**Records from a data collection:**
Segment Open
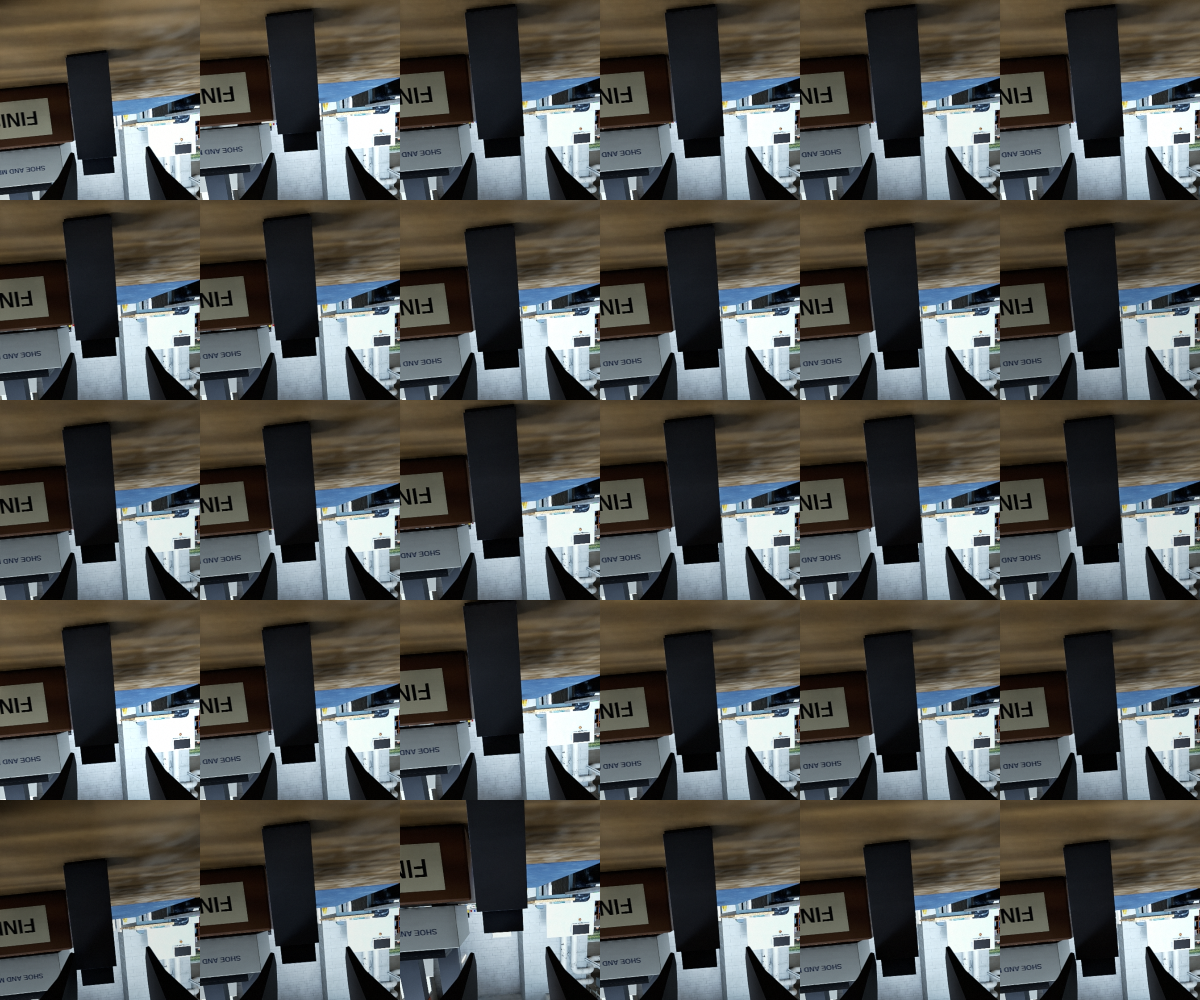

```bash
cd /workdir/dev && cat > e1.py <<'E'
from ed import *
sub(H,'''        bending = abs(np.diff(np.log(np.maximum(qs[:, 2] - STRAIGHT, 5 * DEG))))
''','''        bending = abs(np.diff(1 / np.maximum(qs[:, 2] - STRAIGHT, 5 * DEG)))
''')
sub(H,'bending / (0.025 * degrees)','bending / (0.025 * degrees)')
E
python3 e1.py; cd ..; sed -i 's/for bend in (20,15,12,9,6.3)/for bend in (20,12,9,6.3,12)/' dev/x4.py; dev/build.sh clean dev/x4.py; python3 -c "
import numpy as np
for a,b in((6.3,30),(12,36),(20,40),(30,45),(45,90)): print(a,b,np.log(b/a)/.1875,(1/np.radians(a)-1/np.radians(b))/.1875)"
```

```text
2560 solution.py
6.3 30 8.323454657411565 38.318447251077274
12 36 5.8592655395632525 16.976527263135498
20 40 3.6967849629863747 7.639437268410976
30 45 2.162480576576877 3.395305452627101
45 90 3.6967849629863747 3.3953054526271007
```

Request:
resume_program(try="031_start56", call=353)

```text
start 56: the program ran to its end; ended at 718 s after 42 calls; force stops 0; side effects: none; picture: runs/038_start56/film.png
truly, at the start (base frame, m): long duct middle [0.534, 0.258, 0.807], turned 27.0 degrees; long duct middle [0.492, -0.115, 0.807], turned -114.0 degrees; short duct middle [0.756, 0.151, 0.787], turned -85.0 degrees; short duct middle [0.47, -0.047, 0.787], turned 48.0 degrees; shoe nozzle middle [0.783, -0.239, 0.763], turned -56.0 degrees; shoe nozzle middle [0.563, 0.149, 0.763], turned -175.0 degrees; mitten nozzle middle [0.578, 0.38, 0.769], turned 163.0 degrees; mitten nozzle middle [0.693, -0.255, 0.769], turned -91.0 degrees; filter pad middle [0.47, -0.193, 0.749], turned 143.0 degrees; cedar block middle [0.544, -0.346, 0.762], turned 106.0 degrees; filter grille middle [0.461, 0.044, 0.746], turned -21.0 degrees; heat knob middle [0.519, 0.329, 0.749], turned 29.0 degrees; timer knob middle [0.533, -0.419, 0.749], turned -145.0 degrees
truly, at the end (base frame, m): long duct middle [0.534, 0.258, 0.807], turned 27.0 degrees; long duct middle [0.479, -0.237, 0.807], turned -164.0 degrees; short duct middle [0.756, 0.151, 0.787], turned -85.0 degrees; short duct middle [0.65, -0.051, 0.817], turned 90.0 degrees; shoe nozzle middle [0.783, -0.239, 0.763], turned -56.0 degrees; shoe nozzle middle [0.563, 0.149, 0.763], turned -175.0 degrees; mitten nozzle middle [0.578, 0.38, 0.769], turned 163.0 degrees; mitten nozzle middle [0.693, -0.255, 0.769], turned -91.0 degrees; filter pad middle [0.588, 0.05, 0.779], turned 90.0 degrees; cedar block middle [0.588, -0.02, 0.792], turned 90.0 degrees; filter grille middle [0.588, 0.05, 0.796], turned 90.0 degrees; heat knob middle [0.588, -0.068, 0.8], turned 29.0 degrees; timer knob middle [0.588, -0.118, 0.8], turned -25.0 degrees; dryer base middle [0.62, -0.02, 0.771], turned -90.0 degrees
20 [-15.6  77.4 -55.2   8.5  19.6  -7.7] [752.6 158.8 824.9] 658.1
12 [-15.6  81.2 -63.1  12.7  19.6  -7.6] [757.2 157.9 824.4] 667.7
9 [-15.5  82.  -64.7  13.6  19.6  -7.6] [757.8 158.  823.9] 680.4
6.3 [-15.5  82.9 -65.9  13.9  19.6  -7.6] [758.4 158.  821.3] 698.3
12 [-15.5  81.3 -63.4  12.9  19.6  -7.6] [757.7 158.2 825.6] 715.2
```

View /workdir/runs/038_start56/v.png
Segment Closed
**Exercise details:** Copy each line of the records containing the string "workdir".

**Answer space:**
cd /workdir/dev && cat > e1.py <<'E'
View /workdir/runs/038_start56/v.png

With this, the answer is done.